Since the holiday season ended, things have quieted down to a nice lull, that I have been really enjoying.
Having said that, I haven't really been able to think of anything to write.
But, I was having a conversation with one of our neighbors, and the topic about eye contact came up.
That got me to wondering.
What exactly about looking into someones eyes is so important?
I mean, eyes are pretty, but alone, they have almost no value in a conversation. You cannot tell if someone is being deceptive based only upon their eyes, but one must also focus on the corners of the eyes, the eyebrows, and the eyelids. Sometimes, with really good liars, you must look at more than that, like their lips, or what they do with their head, the direction that they tip it when talking, etc.

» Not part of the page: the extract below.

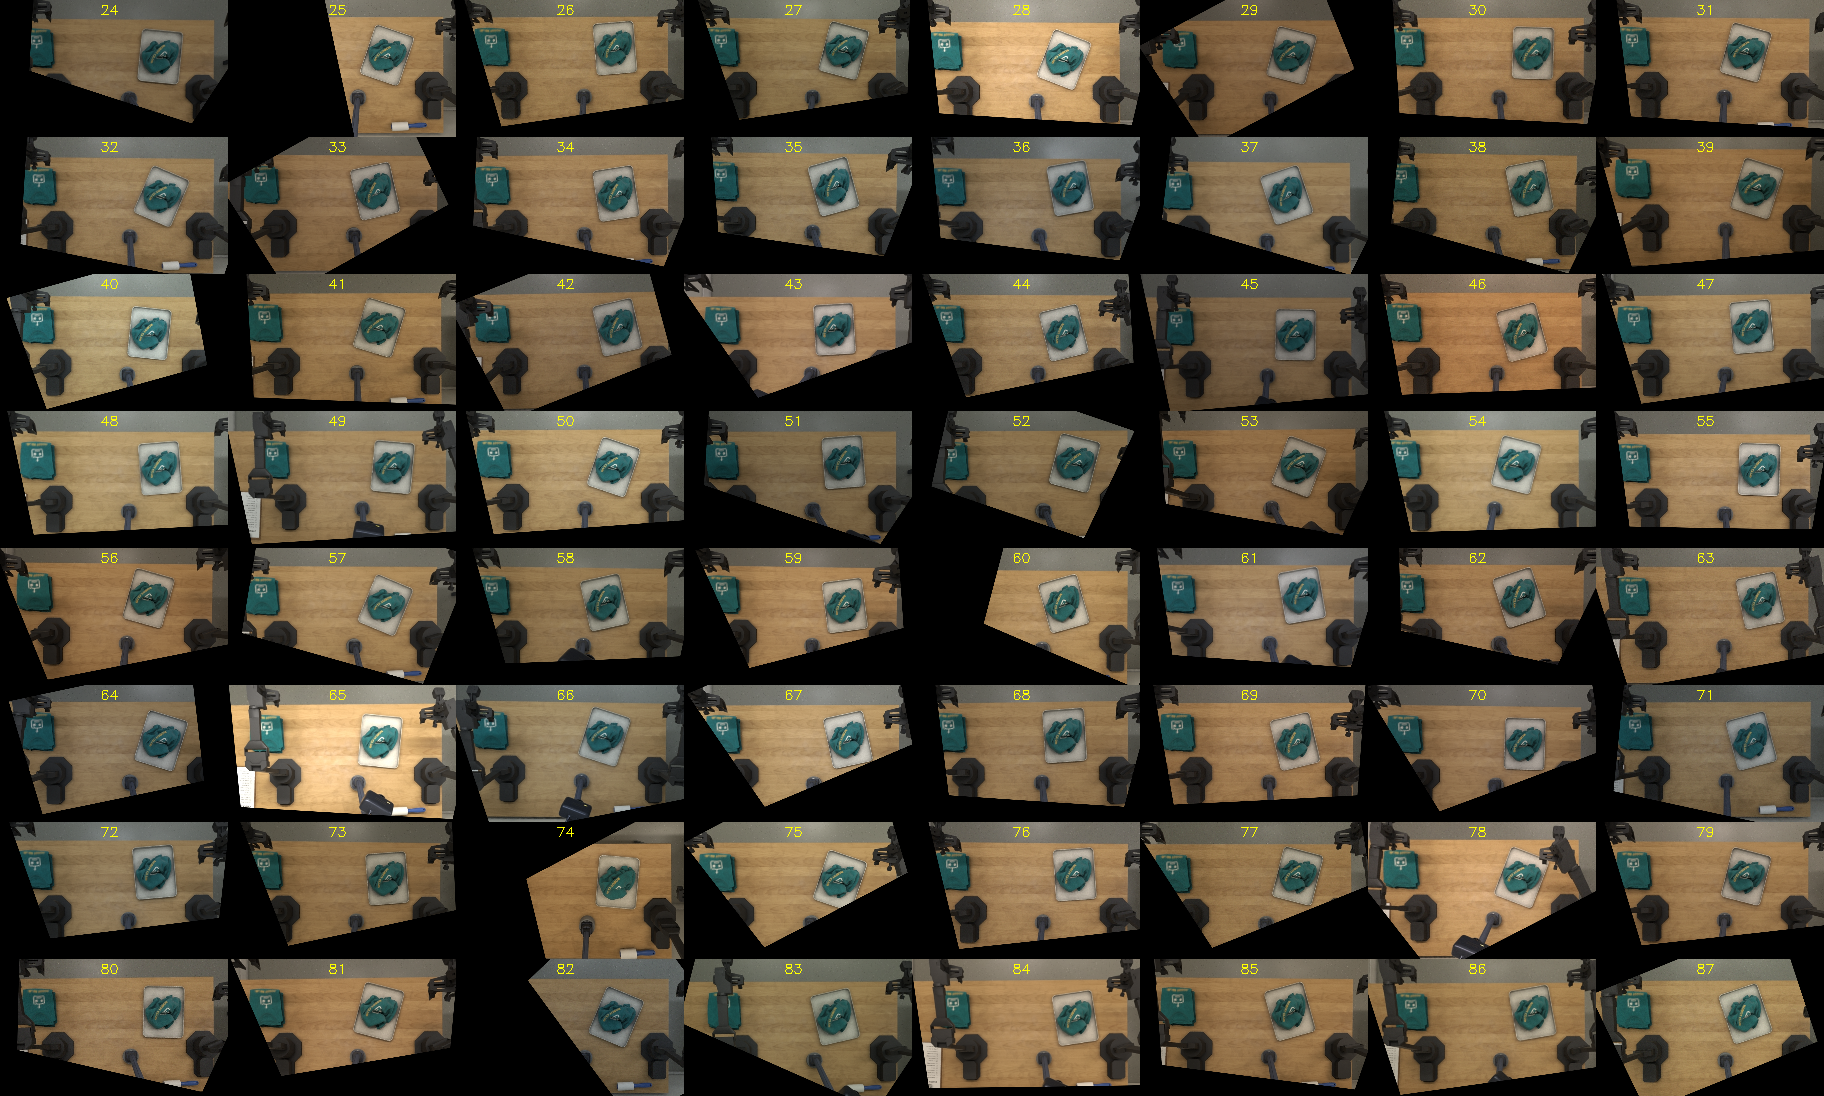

Of course, dilation of a pupil can indicate whether the person you are speaking to feels you are attractive or not, but shouldn't be used as a guarantee of their feelings, as there are other factors that can cause pupil dilation, (drug use, lighting, a recent visit to the optometrist).
So I am trying to understand why NT's in general feel that eye contact is so important.
From my point of view, as someone with Asperger's, I don't really find much value, other than aesthetics, for continued, or prolonged eye contact.
Do you get something else from looking into someones eyes when they are talking?
I've tried looking into my wife's eyes. They are olive with little, white specks, although on occasion they are hazel rather than olive. Pretty.
But looking into her eyes when having a conversation with her, doesn't seem to add anything more to the conversation, so am I missing something?
Can any NT's out their help me understand this?